BILLINGS — They’ve never taken the country out of Henry Louis Bellmon. Don Todd rolled the steering wheel clockwise as he guided the 2005 Dodge Caravan off State Highway 74 onto State Highway 15, also known as Henry Bellmon Highway, and headed east toward Billings. From the passenger seat the former Oklahoma governor looked through the windshield at the February breeze pushing the thick winter hair of black calves grazing on green wheat pasture. Bellmon, 87, was headed home, "to the farm.” He has Parkinson’s disease and about five years ago he underwent open heart surgery. These days he’ll drive a little, but not much. He leaves that up to Todd and others of Cherokee Strip Transit, who take him from the home he and his second wife, Eloise, have at Kingfisher, to therapy at Enid, and "to the farm” east of Billings. What I realized while riding with him from Enid to the farm was they’ve never taken the country out of Henry Bellmon. Why? "I grew up knowing about crops, animals, machinery, land and rural people,” he said. "I would have been a complete misfit in a law office in Oklahoma City or a real estate office in Tulsa. And I’d probably been equally as much of a misfit as a roughneck in the oil field or an 18-wheeler driver. The options I had weren’t too many. It was to do something that I liked to do and knew how to do.” The same hands that signed legislation into laws also picked cotton, shocked wheat and gathered hen eggs. Those hands have vaccinated cattle, guided a John Deere tractor and chopped ice with an ax. The farm in northern Oklahoma is where he was raised, where he and wife Shirley raised three daughters and where he raised wheat and cattle. The closer Todd drove us toward the farm, the more Bellmon seemed at home and the more that one line played through my head.

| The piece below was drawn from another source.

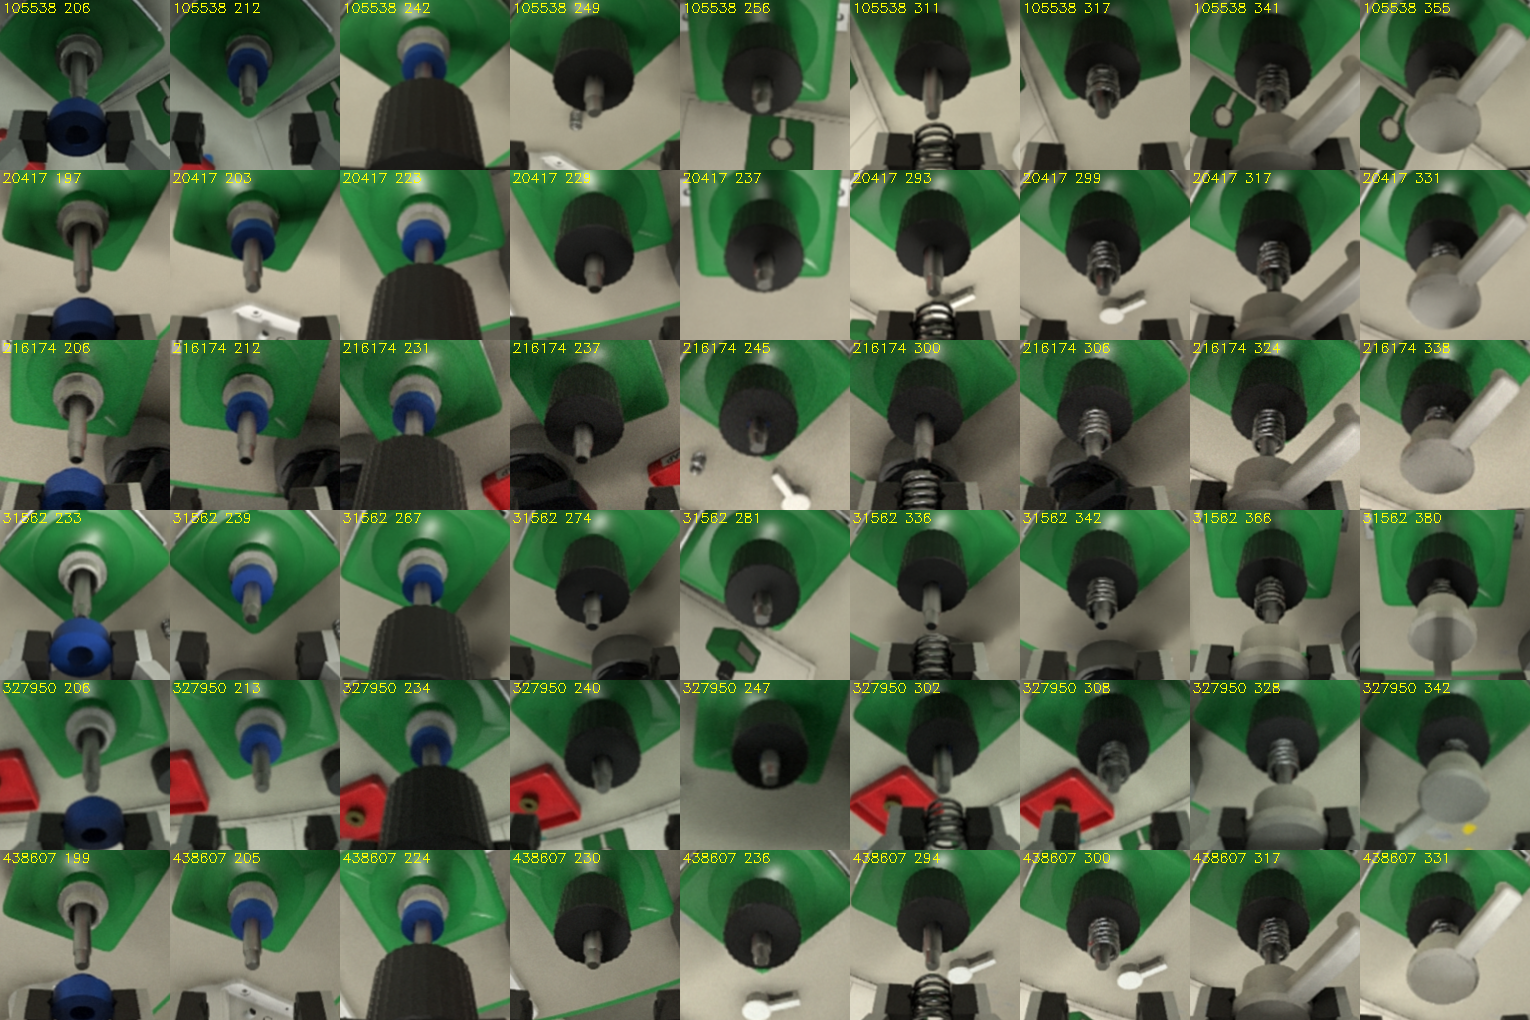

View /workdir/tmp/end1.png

He took the country with himThey’ve never taken the country out of Henry Bellmon. Iwo Jima didn’t do it when he was a Marine in World War II. "The experience I had with machinery on the farm helped me learn what I needed to know about tanks and artillery, mechanized warfare,” he said. "And working as I had done on thrashing crews, you learn to work as part of a team and that’s what we had to do in the military.” Two terms as governor of Oklahoma couldn’t do it, either. "When I ran for governor the first time there’d never been a Republican governor of this state and I thought I had a big handicap being a rural person,” Bellmon said. "But I found that being a farmer was a big asset to me.” He found that cities tended to be Republican. Plus, he could go to communities such as Hugo, Valliant or Idabel in southern counties and talk about, with knowledge, the rural issues that were important to people. "Even though we didn’t carry some of those counties, we got enough votes to give us a victory statewide,” he said. "That was true both times.” Serving two terms as a U.S. senator couldn’t get the country out of him. "Every senator is pretty much a self-contained unit, he’s got his own state, his own constituents to think about,” Bellmon said. "But you do have people you look to for information and like to talk things over with.” Those people for Bellmon included Sen. Cliff Hansen, a cattle rancher from Wyoming, and other senators who came from farming and ranching backgrounds. "There was a camaraderie among those people who had similar rural interests,” he said. Todd drove us by the tattered brick, one-room schoolhouse Bellmon attended as a child. We went south to the old home place, built more than 100 years ago, and then traveled a short distance back up the road to the home Bellmon built in the early 1960s.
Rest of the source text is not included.